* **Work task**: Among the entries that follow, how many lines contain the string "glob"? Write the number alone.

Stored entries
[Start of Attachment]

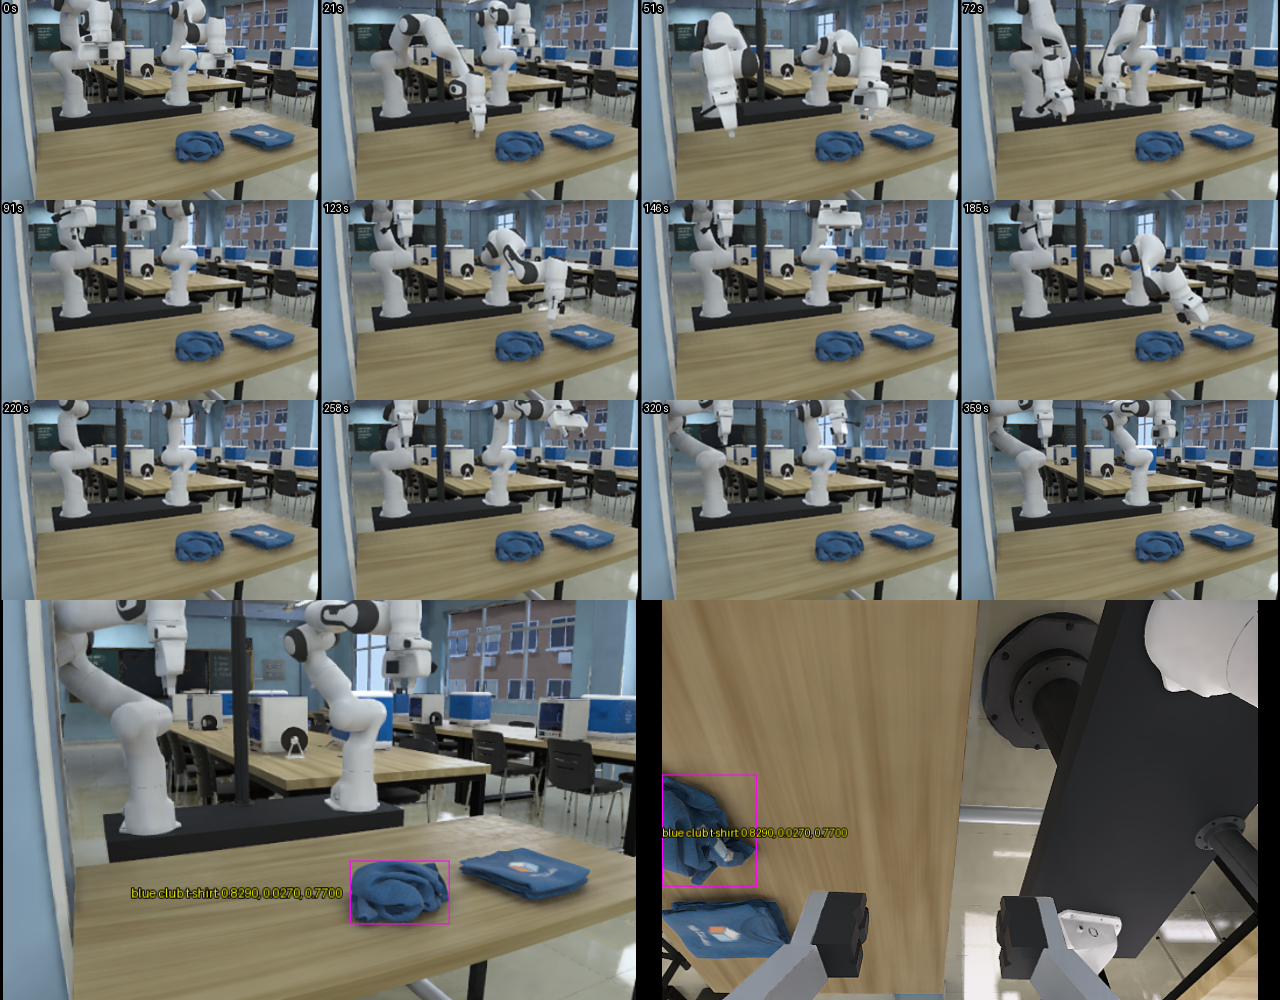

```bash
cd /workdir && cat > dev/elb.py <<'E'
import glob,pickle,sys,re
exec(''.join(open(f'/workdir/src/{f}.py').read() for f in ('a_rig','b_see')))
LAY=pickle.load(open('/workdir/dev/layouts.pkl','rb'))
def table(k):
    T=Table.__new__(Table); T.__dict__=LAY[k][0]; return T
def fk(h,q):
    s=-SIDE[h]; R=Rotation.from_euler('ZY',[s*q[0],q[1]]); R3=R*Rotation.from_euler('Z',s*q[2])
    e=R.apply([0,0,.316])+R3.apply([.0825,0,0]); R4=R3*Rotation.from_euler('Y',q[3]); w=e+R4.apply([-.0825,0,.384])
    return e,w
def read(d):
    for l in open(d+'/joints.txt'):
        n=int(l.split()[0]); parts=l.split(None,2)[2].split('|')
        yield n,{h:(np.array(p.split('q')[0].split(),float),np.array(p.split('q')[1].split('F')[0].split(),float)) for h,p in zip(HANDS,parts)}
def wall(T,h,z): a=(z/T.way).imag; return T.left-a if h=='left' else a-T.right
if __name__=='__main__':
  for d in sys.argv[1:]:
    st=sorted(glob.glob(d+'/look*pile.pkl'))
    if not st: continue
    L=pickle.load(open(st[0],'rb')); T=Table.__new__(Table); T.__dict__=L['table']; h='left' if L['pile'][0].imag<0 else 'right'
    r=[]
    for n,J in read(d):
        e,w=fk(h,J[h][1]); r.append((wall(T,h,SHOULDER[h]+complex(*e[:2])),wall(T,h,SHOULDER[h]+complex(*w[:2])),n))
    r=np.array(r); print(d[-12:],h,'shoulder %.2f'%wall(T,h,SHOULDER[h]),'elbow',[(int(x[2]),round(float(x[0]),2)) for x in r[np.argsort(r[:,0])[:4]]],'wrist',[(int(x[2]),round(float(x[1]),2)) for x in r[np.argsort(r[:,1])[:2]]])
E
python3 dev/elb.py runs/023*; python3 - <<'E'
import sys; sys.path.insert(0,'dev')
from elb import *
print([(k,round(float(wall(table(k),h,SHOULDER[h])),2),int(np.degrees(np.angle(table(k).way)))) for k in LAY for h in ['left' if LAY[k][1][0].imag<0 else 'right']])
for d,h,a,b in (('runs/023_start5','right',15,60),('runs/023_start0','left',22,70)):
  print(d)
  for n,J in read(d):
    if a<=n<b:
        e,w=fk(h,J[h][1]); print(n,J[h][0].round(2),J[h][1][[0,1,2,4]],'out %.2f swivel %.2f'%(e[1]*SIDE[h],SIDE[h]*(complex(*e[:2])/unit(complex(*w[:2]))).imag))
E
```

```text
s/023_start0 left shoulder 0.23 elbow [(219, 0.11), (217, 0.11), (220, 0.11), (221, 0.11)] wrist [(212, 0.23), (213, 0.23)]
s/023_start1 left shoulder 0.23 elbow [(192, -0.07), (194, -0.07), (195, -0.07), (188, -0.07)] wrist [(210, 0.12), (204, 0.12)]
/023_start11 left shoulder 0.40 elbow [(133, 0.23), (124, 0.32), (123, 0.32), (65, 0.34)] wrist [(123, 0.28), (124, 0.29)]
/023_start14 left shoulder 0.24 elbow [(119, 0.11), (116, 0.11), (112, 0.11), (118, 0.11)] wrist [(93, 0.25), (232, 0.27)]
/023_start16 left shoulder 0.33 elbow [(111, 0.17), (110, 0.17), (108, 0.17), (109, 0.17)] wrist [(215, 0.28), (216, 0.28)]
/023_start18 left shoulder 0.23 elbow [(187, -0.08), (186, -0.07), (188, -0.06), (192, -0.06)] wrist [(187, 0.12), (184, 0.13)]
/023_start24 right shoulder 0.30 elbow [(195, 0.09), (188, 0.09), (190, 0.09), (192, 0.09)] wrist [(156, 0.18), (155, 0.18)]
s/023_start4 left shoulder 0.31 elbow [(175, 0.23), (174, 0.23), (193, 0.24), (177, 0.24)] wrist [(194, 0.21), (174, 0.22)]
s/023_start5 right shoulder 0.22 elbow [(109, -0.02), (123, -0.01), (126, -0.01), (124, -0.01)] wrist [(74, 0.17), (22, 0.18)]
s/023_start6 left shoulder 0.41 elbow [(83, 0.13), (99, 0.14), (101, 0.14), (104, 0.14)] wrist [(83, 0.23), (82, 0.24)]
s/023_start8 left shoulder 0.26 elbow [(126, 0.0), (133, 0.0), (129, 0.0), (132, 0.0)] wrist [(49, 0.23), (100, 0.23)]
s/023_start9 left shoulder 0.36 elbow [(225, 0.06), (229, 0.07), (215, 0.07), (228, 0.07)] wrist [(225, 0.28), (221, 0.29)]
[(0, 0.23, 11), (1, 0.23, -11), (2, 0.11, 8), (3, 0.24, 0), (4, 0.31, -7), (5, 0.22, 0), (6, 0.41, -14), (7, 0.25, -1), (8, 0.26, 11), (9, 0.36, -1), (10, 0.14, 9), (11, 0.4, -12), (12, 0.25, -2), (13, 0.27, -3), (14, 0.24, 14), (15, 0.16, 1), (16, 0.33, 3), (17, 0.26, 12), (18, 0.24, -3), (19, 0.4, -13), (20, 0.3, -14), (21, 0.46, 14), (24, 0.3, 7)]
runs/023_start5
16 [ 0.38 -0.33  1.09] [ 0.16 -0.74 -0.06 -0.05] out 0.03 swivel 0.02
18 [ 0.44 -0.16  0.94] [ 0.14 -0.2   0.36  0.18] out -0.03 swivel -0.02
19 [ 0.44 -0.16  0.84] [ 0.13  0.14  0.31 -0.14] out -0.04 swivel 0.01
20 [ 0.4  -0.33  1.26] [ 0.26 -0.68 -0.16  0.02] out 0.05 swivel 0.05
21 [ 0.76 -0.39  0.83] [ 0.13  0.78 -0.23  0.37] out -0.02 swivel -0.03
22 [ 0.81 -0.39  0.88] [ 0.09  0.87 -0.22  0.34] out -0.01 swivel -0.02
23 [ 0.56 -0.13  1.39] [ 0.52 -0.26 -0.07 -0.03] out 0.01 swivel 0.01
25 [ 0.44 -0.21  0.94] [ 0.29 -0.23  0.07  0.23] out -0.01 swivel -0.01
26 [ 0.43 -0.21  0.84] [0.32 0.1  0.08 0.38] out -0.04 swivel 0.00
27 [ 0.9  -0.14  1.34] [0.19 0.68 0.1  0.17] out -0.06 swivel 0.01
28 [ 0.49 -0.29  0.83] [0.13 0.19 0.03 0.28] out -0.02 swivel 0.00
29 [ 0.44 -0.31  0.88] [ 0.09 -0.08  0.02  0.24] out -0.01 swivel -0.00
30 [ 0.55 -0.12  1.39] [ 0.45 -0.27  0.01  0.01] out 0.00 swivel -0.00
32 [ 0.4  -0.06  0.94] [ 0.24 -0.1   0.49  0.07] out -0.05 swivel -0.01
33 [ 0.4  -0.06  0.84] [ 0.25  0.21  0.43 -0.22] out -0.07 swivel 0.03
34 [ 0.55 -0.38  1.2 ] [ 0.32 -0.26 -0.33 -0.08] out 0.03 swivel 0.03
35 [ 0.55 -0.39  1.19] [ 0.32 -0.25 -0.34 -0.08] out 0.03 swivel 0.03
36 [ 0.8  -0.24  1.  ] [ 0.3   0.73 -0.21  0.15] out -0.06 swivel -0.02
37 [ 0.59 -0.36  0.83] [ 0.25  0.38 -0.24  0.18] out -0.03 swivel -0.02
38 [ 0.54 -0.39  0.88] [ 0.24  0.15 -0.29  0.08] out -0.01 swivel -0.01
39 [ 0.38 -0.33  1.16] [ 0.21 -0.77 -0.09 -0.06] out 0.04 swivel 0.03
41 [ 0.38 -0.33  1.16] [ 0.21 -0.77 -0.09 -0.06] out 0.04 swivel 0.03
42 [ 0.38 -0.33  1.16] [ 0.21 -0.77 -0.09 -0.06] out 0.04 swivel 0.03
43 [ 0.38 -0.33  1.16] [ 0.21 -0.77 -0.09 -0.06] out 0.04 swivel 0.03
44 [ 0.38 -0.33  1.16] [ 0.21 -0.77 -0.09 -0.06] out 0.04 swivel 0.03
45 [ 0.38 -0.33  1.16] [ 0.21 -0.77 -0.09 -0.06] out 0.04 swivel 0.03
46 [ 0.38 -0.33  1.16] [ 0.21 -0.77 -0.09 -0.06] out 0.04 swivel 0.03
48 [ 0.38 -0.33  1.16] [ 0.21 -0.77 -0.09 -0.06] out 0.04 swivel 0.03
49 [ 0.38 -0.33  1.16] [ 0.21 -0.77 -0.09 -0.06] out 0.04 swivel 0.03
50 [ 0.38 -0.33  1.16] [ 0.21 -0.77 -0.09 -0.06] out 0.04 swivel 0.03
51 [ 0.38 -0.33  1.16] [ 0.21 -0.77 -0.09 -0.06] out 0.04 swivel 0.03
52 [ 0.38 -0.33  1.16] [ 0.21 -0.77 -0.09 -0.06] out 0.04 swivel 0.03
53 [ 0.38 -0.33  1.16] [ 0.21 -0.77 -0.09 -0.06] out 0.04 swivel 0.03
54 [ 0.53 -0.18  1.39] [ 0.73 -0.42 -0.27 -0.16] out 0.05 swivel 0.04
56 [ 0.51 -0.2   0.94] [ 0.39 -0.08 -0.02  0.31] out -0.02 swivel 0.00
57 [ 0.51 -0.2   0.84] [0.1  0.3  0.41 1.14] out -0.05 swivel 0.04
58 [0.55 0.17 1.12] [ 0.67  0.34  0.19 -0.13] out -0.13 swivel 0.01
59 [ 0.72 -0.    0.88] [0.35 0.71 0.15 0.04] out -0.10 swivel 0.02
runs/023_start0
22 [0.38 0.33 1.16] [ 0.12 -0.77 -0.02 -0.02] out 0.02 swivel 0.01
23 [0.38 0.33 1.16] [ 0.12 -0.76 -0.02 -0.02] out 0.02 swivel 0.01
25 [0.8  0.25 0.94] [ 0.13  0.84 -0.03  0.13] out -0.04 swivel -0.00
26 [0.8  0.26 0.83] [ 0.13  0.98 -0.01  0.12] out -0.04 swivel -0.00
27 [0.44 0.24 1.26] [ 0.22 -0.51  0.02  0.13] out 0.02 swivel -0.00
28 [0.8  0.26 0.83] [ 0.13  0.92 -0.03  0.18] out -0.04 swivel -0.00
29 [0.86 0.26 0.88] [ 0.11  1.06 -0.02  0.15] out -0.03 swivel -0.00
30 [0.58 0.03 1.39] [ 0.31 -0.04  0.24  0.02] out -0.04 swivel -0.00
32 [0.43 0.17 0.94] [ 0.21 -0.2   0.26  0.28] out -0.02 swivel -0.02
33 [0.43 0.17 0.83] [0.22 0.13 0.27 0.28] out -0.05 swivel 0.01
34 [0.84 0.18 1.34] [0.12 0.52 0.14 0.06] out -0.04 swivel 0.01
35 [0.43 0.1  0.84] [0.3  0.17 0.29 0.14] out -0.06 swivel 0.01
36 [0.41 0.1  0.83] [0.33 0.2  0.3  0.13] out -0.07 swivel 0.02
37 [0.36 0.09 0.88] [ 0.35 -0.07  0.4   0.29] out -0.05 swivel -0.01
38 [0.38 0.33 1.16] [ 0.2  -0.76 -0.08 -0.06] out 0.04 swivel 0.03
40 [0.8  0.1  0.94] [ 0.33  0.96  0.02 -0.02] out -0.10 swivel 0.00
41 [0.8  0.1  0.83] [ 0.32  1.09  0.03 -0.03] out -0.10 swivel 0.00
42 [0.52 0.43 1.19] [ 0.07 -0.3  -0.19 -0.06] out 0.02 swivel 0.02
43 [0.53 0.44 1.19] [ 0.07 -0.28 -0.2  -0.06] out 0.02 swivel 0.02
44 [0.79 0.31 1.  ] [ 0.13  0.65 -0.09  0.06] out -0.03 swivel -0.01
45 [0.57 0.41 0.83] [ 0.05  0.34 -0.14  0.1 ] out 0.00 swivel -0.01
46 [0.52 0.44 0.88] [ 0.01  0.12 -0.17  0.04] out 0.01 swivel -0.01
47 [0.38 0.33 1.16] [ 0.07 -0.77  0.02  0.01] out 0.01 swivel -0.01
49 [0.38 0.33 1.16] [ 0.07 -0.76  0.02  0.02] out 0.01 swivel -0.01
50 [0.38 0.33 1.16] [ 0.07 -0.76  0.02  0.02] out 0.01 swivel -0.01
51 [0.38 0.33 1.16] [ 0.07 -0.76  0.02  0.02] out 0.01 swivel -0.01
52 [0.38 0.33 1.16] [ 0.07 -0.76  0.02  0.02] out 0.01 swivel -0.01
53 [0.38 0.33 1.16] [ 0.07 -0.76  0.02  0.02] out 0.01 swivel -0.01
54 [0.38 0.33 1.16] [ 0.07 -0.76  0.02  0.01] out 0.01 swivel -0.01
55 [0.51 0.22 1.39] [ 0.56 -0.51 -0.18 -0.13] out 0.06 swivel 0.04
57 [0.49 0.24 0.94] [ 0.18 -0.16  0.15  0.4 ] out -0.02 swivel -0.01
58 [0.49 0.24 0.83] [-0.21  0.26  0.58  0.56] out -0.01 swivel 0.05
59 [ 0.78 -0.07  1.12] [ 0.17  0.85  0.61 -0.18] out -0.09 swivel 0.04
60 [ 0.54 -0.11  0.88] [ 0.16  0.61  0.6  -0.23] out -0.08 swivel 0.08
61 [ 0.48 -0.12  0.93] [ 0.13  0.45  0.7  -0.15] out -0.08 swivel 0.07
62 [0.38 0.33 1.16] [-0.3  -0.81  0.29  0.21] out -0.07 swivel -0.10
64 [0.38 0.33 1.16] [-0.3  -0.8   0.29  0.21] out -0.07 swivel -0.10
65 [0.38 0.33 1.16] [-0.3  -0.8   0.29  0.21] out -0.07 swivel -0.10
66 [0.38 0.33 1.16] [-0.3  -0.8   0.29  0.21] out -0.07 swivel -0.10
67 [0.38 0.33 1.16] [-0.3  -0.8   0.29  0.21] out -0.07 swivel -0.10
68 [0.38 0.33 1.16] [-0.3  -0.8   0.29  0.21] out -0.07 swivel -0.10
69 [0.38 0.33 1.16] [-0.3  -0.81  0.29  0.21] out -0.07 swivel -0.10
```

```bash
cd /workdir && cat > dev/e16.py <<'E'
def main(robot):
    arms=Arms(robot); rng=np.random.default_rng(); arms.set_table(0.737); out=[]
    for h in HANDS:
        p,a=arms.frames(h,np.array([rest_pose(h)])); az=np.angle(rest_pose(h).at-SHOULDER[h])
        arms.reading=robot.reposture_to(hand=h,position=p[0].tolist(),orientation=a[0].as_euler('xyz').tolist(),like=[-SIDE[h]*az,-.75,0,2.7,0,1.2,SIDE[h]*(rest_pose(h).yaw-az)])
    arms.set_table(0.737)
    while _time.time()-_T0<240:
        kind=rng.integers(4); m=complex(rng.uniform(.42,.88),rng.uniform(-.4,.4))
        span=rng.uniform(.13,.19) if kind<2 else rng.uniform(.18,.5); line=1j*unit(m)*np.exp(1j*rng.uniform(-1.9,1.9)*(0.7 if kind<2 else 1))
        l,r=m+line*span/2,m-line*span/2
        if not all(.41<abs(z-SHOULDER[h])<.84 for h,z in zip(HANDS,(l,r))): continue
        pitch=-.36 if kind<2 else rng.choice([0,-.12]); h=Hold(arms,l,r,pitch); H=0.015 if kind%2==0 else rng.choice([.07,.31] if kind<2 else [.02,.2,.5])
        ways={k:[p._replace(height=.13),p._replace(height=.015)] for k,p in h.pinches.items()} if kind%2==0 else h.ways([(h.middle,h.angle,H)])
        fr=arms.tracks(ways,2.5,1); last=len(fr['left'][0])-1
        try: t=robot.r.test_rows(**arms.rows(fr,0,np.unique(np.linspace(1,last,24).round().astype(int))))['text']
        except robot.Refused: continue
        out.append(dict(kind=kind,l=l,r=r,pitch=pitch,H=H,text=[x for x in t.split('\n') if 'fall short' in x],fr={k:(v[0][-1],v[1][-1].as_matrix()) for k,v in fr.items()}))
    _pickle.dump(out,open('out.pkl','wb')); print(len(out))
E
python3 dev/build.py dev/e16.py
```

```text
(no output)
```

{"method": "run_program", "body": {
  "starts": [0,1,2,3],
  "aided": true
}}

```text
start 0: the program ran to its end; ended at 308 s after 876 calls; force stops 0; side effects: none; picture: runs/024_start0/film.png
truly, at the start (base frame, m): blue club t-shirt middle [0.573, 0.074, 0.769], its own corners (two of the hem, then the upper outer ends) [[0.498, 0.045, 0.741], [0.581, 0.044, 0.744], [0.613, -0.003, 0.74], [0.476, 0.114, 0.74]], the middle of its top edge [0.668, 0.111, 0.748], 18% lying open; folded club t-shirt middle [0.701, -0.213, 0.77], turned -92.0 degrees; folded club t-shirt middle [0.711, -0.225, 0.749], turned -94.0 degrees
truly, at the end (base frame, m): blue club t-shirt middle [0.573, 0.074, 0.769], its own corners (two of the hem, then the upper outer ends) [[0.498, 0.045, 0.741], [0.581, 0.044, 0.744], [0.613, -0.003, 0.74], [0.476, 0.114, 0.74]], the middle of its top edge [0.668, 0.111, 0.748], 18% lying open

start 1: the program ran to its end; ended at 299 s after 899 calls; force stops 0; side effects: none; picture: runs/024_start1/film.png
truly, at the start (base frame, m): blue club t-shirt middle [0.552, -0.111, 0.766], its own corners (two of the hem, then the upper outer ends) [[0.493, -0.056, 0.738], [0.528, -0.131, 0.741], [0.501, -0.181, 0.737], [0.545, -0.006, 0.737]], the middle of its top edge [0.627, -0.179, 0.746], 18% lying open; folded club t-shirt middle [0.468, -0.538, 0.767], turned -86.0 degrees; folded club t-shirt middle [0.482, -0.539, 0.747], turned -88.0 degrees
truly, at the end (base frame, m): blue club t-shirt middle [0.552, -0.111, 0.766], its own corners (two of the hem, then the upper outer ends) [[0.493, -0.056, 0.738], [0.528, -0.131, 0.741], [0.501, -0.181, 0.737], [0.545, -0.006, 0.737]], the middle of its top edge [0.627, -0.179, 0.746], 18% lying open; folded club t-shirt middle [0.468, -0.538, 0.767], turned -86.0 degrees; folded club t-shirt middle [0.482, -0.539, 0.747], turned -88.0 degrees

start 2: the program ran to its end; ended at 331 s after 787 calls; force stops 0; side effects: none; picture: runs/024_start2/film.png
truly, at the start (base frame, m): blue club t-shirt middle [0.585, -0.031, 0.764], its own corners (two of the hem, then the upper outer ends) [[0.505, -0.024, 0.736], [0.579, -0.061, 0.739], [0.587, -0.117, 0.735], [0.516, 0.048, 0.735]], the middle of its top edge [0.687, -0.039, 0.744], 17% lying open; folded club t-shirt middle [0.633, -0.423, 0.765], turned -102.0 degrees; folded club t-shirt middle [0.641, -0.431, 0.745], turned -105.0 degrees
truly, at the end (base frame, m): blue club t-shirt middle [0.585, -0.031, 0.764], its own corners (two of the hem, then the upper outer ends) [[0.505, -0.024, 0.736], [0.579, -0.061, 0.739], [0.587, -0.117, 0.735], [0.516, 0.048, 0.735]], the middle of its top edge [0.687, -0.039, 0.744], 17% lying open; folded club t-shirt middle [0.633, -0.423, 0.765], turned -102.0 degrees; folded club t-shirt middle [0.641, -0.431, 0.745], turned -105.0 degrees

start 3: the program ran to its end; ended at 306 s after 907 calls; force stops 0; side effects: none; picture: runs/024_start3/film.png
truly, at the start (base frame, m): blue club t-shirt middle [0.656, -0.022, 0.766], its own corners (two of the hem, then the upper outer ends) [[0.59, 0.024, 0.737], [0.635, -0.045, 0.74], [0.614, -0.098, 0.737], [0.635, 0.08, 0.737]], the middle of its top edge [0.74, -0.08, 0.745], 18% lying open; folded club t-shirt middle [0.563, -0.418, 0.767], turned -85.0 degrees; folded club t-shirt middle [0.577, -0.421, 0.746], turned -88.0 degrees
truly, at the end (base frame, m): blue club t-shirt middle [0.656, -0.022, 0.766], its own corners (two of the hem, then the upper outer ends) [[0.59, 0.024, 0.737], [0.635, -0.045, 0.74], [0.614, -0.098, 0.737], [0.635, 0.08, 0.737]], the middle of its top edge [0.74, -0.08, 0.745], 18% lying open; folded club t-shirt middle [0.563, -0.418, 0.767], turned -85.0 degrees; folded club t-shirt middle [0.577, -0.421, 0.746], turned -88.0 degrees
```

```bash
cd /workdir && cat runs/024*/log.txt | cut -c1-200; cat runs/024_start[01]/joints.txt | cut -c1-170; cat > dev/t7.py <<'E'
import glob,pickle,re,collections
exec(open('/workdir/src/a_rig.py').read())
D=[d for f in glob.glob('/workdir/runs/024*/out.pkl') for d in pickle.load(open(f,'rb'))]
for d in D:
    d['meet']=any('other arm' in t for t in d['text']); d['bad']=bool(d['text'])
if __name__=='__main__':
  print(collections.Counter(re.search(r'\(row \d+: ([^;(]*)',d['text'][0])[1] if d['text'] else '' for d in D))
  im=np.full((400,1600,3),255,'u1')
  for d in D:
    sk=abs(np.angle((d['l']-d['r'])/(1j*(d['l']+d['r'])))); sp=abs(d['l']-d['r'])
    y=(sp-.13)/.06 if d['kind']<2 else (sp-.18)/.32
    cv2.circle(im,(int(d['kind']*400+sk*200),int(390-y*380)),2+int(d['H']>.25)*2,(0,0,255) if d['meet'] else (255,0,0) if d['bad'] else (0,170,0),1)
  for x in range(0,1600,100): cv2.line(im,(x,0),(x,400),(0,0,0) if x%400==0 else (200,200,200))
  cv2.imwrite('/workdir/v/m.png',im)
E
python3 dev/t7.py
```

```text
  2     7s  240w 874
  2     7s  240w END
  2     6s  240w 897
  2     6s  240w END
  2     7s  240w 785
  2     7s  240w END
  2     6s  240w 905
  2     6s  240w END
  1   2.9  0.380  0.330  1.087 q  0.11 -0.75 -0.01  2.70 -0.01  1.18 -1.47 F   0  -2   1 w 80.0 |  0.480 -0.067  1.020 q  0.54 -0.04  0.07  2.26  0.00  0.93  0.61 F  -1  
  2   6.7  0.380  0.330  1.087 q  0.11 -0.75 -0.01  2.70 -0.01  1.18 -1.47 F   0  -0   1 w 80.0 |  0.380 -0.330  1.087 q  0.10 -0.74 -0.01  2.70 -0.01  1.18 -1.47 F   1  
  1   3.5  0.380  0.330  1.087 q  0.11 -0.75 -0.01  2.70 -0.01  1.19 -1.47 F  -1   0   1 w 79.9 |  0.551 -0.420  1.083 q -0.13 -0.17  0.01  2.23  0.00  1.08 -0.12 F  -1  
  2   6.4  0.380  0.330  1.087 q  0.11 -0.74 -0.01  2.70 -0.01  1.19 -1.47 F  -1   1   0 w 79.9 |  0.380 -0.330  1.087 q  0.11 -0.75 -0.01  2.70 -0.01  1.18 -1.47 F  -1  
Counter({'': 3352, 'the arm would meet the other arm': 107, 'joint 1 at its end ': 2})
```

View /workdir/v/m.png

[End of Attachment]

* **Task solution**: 4